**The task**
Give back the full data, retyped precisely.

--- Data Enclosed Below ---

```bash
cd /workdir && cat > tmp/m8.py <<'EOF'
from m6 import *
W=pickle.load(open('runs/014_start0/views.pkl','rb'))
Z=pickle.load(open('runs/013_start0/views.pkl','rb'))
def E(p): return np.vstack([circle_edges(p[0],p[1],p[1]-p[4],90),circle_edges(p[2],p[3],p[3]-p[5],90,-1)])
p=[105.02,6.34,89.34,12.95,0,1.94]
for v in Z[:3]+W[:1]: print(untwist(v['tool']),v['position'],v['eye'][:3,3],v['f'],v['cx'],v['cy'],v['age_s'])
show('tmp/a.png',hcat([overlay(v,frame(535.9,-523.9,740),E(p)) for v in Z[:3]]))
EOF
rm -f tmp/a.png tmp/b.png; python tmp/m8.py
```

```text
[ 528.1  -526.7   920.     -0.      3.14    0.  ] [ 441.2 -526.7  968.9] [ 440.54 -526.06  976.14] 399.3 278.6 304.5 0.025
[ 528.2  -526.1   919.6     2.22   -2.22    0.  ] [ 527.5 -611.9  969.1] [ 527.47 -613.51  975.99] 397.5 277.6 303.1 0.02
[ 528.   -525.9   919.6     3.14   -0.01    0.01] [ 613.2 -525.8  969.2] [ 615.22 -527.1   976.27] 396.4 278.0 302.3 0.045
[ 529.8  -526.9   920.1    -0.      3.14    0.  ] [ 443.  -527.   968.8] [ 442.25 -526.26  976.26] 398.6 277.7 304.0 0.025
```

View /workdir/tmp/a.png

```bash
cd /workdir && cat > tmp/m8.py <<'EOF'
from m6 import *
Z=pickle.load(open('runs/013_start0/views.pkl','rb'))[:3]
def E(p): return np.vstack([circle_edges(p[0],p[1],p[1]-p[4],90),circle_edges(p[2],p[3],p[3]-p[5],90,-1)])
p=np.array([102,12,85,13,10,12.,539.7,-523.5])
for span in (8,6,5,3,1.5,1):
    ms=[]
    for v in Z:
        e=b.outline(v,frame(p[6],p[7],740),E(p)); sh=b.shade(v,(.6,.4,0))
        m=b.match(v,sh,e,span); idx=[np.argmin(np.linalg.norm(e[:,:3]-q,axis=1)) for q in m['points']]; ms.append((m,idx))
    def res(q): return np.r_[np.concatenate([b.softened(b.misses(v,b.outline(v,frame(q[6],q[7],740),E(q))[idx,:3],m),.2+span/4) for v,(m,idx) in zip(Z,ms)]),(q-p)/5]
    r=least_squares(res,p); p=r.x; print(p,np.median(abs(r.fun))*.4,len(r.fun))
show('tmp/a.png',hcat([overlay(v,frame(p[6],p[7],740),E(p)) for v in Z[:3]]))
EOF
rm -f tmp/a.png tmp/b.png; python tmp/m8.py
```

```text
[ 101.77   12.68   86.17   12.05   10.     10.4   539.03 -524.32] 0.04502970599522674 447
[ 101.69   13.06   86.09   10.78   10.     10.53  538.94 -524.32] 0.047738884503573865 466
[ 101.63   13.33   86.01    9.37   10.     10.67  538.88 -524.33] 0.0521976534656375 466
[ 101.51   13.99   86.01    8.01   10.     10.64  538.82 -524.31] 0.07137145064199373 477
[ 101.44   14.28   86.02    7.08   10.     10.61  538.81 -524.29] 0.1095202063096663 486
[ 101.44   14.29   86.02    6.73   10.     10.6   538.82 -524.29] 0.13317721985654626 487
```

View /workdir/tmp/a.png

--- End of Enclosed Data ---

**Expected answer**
```bash
cd /workdir && cat > tmp/m8.py <<'EOF'
from m6 import *
W=pickle.load(open('runs/014_start0/views.pkl','rb'))
Z=pickle.load(open('runs/013_start0/views.pkl','rb'))
def E(p): return np.vstack([circle_edges(p[0],p[1],p[1]-p[4],90),circle_edges(p[2],p[3],p[3]-p[5],90,-1)])
p=[105.02,6.34,89.34,12.95,0,1.94]
for v in Z[:3]+W[:1]: print(untwist(v['tool']),v['position'],v['eye'][:3,3],v['f'],v['cx'],v['cy'],v['age_s'])
show('tmp/a.png',hcat([overlay(v,frame(535.9,-523.9,740),E(p)) for v in Z[:3]]))
EOF
rm -f tmp/a.png tmp/b.png; python tmp/m8.py
```

```text
[ 528.1  -526.7   920.     -0.      3.14    0.  ] [ 441.2 -526.7  968.9] [ 440.54 -526.06  976.14] 399.3 278.6 304.5 0.025
[ 528.2  -526.1   919.6     2.22   -2.22    0.  ] [ 527.5 -611.9  969.1] [ 527.47 -613.51  975.99] 397.5 277.6 303.1 0.02
[ 528.   -525.9   919.6     3.14   -0.01    0.01] [ 613.2 -525.8  969.2] [ 615.22 -527.1   976.27] 396.4 278.0 302.3 0.045
[ 529.8  -526.9   920.1    -0.      3.14    0.  ] [ 443.  -527.   968.8] [ 442.25 -526.26  976.26] 398.6 277.7 304.0 0.025
```

View /workdir/tmp/a.png

```bash
cd /workdir && cat > tmp/m8.py <<'EOF'
from m6 import *
Z=pickle.load(open('runs/013_start0/views.pkl','rb'))[:3]
def E(p): return np.vstack([circle_edges(p[0],p[1],p[1]-p[4],90),circle_edges(p[2],p[3],p[3]-p[5],90,-1)])
p=np.array([102,12,85,13,10,12.,539.7,-523.5])
for span in (8,6,5,3,1.5,1):
    ms=[]
    for v in Z:
        e=b.outline(v,frame(p[6],p[7],740),E(p)); sh=b.shade(v,(.6,.4,0))
        m=b.match(v,sh,e,span); idx=[np.argmin(np.linalg.norm(e[:,:3]-q,axis=1)) for q in m['points']]; ms.append((m,idx))
    def res(q): return np.r_[np.concatenate([b.softened(b.misses(v,b.outline(v,frame(q[6],q[7],740),E(q))[idx,:3],m),.2+span/4) for v,(m,idx) in zip(Z,ms)]),(q-p)/5]
    r=least_squares(res,p); p=r.x; print(p,np.median(abs(r.fun))*.4,len(r.fun))
show('tmp/a.png',hcat([overlay(v,frame(p[6],p[7],740),E(p)) for v in Z[:3]]))
EOF
rm -f tmp/a.png tmp/b.png; python tmp/m8.py
```

```text
[ 101.77   12.68   86.17   12.05   10.     10.4   539.03 -524.32] 0.04502970599522674 447
[ 101.69   13.06   86.09   10.78   10.     10.53  538.94 -524.32] 0.047738884503573865 466
[ 101.63   13.33   86.01    9.37   10.     10.67  538.88 -524.33] 0.0521976534656375 466
[ 101.51   13.99   86.01    8.01   10.     10.64  538.82 -524.31] 0.07137145064199373 477
[ 101.44   14.28   86.02    7.08   10.     10.61  538.81 -524.29] 0.1095202063096663 486
[ 101.44   14.29   86.02    6.73   10.     10.6   538.82 -524.29] 0.13317721985654626 487
```

View /workdir/tmp/a.png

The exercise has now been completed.